In remarks to reporters as a two-day round of high-level talks between US and Chinese negotiators wound down, Trump said he did not know whether he would push back a deadline to raise US tariffs on Chinese goods at the beginning of March.
“This isn’t going to be a small deal with China. This is either going to be a very big deal, or it’s going to be a deal that we’ll just postpone for a little while,” Trump, who has engaged in a series of fights with a variety of trade partners since becoming president in 2017, said at the White House.
As delegations from the world’s two top economies held the second of two scheduled days of talks in the US capital aimed at easing a six-month-old trade war, Trump said no final accord will be made until he meets with President Xi Jinping in the near future.
US negotiators have sought to resolve deep differences over China’s intellectual property practices. Trump has threatened to raise tariffs on US$200 billion of Chinese goods to 25 percent from 10 percent on March 2 if an agreement is not reached and impose new tariffs on the rest of Chinese goods shipped to the United States.
Asked if he would postpone the US-set deadline, Trump said: “I don’t know.”
Trump said China wanted to strike a deal by March 1 to avoid the tariff increase and said he thinks he can get one, but it may not be totally fleshed out in writing by then.

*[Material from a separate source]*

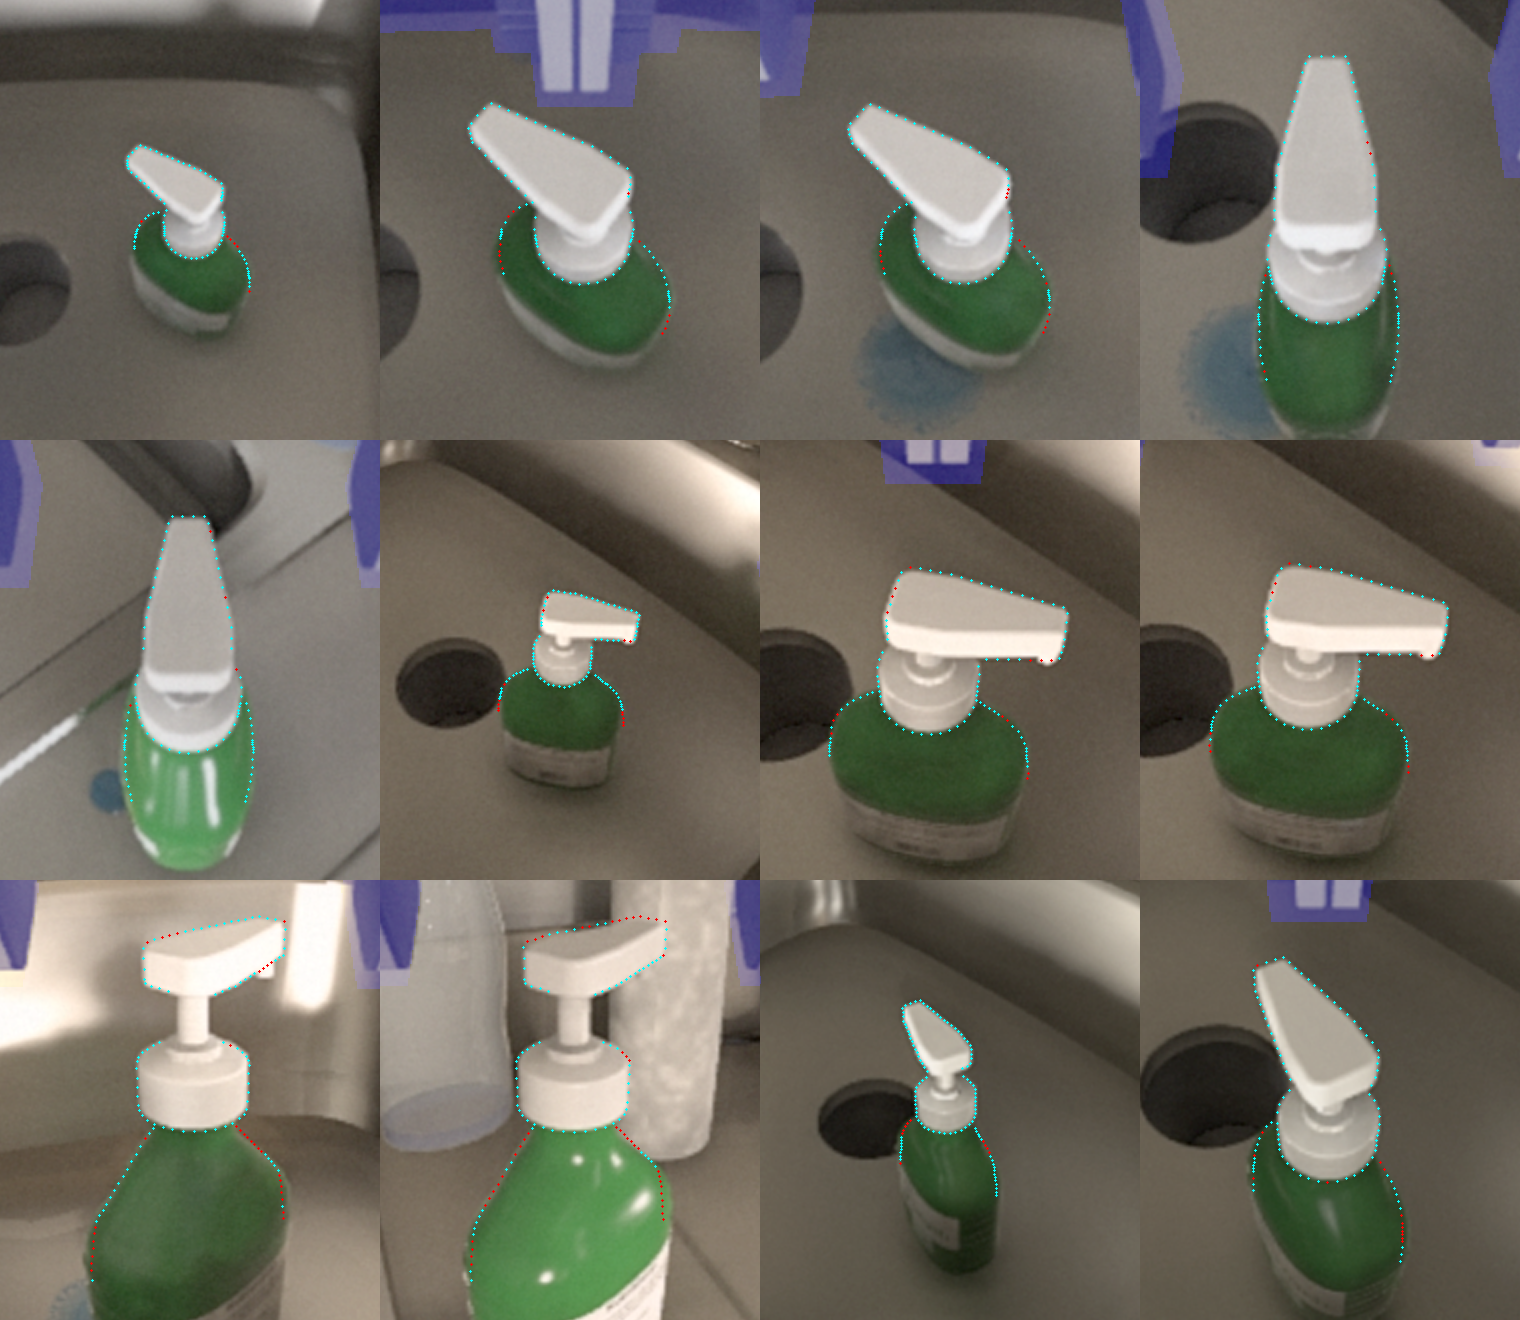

“I’d like to accommodate China if we can get the deal done,” Trump said.
An official with the US Chamber of Commerce business group said after being briefed on the talks that significant differences remained between the two sides, with no new Chinese proposals to address core US demands that Beijing end forced transfers of US technology to Chinese firms, heavy state industrial subsidies and discriminatory digital trade laws.
“Our sense from our discussions last week in China is that China is struggling to come up with anything on the technology transfer side, and from our standpoint that’s problematic,” Myron Brilliant, the chamber’s head of international affairs, said.
Brilliant added that there was some progress in narrowing differences over enforcement of intellectual property rights such as copyright and piracy criminalization issues.
The leader of the Chinese delegation, Vice Premier Liu He, is expected to extend an offer for Trump to meet with Xi in China. (Reuters)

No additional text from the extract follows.